Recreation: a foundation of balance and productivity

It occurred to me this week that there’s (at least) one activity that, perhaps counterintuitively, is a foundation of work/life balance and productivity: recreation.

While coaching a client this week and introducing Stephen Covey’s Urgent/Important quadrant system for prioritizing and completing tasks, I explained that true recreation — something that’s re-energizing, that “re-creates,” rather than passive activities like vegging out in front of the TV — is a Quadrant II activity: not urgent, but important.  It isn’t urgent because there will never be a requirement to enjoy recreation.  No one will ever request you to “recreate” on their time schedule, and no law firm partner will ever drop by late in the afternoon and apologize for asking you to put in a few hours of recreation that night.  (Absurd image, isn’t it?)  But it’s vitally important.

What “true recreation”?  It varies from person to person.  Perhaps it’s writing, gardening, skiing, going to or performing in the theater, playing with children, doing volunteer work… Whatever it is that takes a person from his ordinary self into a state of flow, where time passes without notice and the end result is production of energy, enthusiasm, a rounded person.  The key point is that true recreation creates balance and energy, both of which lead to increased productivity in the office.  And that’s what makes it important.

For those of you who are inclined to try an experiment, give this a shot: if you typically eat lunch at your desk, try going out instead.  Spend 30 or 45 minutes at a museum, in a park, talking with a friend, whatever you enjoy.  And then see whether you’re more productive than usual when you get back to your desk in the afternoon.    Or take several hours over the weekend to engage in recreation, and notice the effects when you get back to work.

2 replies
  1. peter vajda
    peter vajda says:

    Hi Julie. You say, “…For those of you who are inclined to try an experiment, give this a shot: if you typically eat lunch at your desk, try going out instead. Spend 30 or 45 minutes at a museum, in a park, talking with a friend, whatever you enjoy. ”

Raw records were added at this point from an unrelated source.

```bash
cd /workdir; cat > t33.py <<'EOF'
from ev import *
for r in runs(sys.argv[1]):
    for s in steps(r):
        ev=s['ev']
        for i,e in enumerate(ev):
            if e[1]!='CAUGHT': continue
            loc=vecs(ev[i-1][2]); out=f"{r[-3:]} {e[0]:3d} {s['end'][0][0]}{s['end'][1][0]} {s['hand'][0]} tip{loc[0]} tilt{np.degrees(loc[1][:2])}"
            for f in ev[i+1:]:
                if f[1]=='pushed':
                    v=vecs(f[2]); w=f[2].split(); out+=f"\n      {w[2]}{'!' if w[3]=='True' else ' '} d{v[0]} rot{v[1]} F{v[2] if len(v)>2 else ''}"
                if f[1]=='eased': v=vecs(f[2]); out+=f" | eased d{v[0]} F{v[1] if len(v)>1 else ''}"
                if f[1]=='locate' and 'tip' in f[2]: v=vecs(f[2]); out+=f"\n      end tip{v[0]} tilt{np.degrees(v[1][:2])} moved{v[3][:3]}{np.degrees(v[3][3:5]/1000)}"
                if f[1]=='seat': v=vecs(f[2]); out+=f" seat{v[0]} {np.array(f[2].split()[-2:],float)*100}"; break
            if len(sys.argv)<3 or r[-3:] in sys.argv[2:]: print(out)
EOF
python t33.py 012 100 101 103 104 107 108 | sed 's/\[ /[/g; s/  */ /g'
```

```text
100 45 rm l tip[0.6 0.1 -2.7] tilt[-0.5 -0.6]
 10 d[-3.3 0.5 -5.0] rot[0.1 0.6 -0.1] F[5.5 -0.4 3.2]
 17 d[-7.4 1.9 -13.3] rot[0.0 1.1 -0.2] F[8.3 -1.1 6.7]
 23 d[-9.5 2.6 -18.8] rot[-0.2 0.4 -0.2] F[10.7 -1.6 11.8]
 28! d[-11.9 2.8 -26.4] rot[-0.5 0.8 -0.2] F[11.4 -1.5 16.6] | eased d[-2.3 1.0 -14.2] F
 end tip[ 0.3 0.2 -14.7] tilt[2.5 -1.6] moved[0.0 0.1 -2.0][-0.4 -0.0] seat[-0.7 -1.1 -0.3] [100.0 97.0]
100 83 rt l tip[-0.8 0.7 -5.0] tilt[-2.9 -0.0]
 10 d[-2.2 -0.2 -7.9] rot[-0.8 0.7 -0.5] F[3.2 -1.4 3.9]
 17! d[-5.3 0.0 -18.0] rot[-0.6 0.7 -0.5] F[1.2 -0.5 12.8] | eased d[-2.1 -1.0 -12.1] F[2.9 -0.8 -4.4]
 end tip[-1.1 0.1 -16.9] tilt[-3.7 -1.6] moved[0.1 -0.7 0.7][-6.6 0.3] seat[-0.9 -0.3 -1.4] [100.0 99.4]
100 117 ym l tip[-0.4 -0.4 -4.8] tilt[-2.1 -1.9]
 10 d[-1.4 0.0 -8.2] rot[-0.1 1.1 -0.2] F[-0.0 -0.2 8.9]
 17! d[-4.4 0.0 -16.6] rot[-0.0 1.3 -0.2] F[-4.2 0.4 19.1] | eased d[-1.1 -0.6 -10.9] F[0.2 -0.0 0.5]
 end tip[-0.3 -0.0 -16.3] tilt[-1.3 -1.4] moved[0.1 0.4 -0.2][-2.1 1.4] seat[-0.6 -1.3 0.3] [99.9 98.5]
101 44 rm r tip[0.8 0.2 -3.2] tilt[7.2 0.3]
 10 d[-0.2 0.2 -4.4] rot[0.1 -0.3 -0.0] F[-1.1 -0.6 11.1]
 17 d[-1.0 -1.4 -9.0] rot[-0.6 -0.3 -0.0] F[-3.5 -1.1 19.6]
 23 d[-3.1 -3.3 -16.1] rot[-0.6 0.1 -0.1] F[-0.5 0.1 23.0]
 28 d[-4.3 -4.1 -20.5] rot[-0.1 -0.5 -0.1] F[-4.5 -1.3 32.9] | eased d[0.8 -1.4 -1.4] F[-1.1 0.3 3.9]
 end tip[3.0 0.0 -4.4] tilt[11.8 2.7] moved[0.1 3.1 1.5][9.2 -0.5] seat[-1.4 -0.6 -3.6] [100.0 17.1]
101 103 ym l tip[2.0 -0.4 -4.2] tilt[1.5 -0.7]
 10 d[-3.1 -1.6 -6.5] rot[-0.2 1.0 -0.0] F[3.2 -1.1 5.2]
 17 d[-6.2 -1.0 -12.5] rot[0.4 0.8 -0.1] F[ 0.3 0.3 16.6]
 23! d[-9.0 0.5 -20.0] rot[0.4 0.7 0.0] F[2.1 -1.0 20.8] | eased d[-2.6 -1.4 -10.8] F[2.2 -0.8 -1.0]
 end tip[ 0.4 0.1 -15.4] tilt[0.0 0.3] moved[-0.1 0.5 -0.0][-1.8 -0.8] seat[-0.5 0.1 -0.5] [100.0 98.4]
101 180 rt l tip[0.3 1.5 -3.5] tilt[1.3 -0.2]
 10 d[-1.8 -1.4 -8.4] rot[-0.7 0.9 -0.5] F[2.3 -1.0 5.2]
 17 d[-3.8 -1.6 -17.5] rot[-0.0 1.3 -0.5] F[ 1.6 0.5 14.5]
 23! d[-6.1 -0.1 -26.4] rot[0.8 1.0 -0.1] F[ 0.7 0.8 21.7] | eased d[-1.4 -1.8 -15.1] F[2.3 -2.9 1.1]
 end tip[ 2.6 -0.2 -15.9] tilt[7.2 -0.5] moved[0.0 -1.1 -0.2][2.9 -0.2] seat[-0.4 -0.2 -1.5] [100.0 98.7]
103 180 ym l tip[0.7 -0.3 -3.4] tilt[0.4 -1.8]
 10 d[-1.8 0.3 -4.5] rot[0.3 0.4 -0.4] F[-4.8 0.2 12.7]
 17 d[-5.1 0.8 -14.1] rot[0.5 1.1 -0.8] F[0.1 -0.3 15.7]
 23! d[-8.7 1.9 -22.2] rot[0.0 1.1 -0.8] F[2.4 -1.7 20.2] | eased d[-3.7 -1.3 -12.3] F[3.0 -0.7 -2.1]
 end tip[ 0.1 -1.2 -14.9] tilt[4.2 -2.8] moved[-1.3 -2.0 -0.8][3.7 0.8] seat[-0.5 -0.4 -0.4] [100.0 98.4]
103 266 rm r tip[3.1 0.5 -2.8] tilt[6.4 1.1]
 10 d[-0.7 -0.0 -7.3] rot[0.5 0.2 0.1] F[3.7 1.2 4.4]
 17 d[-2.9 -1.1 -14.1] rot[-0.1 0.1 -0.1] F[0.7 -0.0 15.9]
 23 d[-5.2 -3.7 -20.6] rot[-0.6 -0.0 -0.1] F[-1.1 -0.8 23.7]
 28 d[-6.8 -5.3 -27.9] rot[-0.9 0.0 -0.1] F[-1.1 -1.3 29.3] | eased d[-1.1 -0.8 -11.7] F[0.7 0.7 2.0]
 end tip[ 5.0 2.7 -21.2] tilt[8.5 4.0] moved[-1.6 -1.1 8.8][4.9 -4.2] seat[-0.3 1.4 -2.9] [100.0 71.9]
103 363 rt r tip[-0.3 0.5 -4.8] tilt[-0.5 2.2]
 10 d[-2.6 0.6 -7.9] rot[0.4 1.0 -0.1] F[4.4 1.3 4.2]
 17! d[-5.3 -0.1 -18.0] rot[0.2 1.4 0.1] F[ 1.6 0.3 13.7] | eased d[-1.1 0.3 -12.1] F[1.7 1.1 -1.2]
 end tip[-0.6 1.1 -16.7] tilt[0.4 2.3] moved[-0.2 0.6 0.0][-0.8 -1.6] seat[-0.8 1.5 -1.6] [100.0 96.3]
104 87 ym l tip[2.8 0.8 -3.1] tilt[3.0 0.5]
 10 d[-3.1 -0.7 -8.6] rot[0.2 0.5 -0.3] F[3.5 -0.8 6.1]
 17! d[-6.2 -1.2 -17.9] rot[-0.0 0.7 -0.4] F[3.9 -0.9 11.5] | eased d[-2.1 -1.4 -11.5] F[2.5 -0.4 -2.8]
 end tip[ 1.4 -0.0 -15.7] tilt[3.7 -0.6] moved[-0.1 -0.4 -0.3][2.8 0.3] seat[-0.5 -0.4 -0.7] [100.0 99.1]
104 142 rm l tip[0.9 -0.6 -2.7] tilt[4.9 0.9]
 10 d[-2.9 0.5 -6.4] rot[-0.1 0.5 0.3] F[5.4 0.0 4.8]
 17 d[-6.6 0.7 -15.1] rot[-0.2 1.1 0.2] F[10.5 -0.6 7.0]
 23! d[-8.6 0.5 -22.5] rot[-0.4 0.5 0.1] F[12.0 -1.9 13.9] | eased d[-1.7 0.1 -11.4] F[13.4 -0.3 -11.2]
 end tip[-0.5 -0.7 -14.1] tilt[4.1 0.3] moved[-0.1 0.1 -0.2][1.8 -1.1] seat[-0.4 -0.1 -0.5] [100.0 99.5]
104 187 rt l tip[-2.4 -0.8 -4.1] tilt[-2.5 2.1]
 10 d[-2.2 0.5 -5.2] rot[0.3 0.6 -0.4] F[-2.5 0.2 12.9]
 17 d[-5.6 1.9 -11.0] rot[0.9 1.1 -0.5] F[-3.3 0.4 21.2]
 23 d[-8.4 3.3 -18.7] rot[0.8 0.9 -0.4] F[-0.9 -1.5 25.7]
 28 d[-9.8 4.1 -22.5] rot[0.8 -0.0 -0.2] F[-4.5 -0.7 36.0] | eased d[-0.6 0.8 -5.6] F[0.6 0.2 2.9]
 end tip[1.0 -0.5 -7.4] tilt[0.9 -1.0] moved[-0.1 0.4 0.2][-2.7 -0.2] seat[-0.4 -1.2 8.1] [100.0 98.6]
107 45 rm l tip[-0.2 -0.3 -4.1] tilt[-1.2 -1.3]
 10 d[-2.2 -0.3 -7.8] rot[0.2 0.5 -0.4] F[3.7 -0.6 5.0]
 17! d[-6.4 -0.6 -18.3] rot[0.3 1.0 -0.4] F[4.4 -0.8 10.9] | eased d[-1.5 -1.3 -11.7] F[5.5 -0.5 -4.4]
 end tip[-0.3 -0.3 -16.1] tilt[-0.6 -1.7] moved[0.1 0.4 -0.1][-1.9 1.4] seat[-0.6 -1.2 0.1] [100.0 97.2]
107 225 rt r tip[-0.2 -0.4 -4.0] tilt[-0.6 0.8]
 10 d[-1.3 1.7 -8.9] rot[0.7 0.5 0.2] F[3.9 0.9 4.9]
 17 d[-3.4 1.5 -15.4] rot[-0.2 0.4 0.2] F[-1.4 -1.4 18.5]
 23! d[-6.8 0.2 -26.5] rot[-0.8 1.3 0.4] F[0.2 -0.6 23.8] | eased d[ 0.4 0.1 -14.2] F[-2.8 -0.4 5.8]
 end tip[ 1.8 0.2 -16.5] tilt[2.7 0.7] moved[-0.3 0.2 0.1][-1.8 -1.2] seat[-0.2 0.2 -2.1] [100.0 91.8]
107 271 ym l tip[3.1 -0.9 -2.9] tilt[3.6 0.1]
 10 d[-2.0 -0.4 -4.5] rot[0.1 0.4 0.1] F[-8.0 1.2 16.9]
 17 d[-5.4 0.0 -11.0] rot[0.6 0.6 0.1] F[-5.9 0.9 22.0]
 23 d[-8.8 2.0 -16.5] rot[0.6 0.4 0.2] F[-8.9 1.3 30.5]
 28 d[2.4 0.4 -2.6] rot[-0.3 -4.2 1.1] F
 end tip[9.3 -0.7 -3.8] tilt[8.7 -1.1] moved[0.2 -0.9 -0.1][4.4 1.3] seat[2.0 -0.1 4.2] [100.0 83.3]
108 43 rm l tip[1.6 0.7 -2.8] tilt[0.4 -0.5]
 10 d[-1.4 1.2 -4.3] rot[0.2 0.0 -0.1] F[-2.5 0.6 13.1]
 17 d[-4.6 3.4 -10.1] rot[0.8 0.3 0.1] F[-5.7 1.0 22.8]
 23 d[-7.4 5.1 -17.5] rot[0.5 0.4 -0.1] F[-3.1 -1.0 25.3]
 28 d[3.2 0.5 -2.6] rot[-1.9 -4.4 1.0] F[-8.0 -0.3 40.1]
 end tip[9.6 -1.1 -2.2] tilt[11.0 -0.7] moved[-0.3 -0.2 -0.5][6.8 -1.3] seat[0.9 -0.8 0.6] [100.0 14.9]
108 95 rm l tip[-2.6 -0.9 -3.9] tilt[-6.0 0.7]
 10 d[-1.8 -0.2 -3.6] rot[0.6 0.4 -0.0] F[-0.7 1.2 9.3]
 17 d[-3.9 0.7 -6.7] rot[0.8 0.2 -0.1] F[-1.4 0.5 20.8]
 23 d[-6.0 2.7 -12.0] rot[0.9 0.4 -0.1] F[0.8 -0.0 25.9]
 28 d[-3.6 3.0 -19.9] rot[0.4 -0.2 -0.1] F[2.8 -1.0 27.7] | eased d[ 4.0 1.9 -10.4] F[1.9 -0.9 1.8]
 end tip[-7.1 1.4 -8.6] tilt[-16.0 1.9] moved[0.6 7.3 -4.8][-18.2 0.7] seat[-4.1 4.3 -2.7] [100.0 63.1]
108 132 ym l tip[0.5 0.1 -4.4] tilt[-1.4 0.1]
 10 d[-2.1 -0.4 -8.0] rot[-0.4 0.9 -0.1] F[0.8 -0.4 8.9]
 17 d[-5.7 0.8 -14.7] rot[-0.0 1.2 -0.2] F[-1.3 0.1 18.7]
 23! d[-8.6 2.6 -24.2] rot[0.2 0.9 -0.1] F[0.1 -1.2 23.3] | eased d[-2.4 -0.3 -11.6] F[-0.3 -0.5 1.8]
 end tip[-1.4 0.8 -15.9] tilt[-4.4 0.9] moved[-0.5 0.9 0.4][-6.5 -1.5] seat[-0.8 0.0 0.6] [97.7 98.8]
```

    And, I might add…do it WITHOUT obsessively checking your cell phone or making calls, without checking your BlackBerry or making notes, without thinking or talking about work issues, i.e., not atttached to your various electronic leashes…in other words, re-create it while breathing, being “in your body” not in your mind, being present to your immediate experience (not in the past or in the future). Give yourself the opportunity to enjoy YOUR life, not someone else’s who has their hooks into you.

  2. Julie Fleming-Brown
    Julie Fleming-Brown says:

    Thanks, Peter, for that excellent clarification. That is absolutely what I have in mind, since I would suggest that engaging in “recreation” while still performing in work mode isn’t actually engaging in recreation at all. Instead, it’s living in the worst of all worlds: body and mind in two (or more) separate places, not working well, not enjoying the recreation, neither being nor doing anything consistently. There’s no reward (neither business nor personal) to that kind of activity.

    And accordingly, while I don’t encourage anyone to shoot for black-and-white perfection or failure thinking, I would encourage anyone who tries this experiment to do so with the intentions that Peter describes. Recognize that, especially if this is something new, the behavior is likely to be uncomfortable, and explore just being with the discomfort until it passes. It may not pass on the first few times you try this experiment, but it will pass, and that’s where the rewards of balance and productivity come in.

    Peter, thanks for opening the opportunity for me to complete this thought. I didn’t realize that I’d omitted such an important piece, and I appreciate your bringing it to the conversation.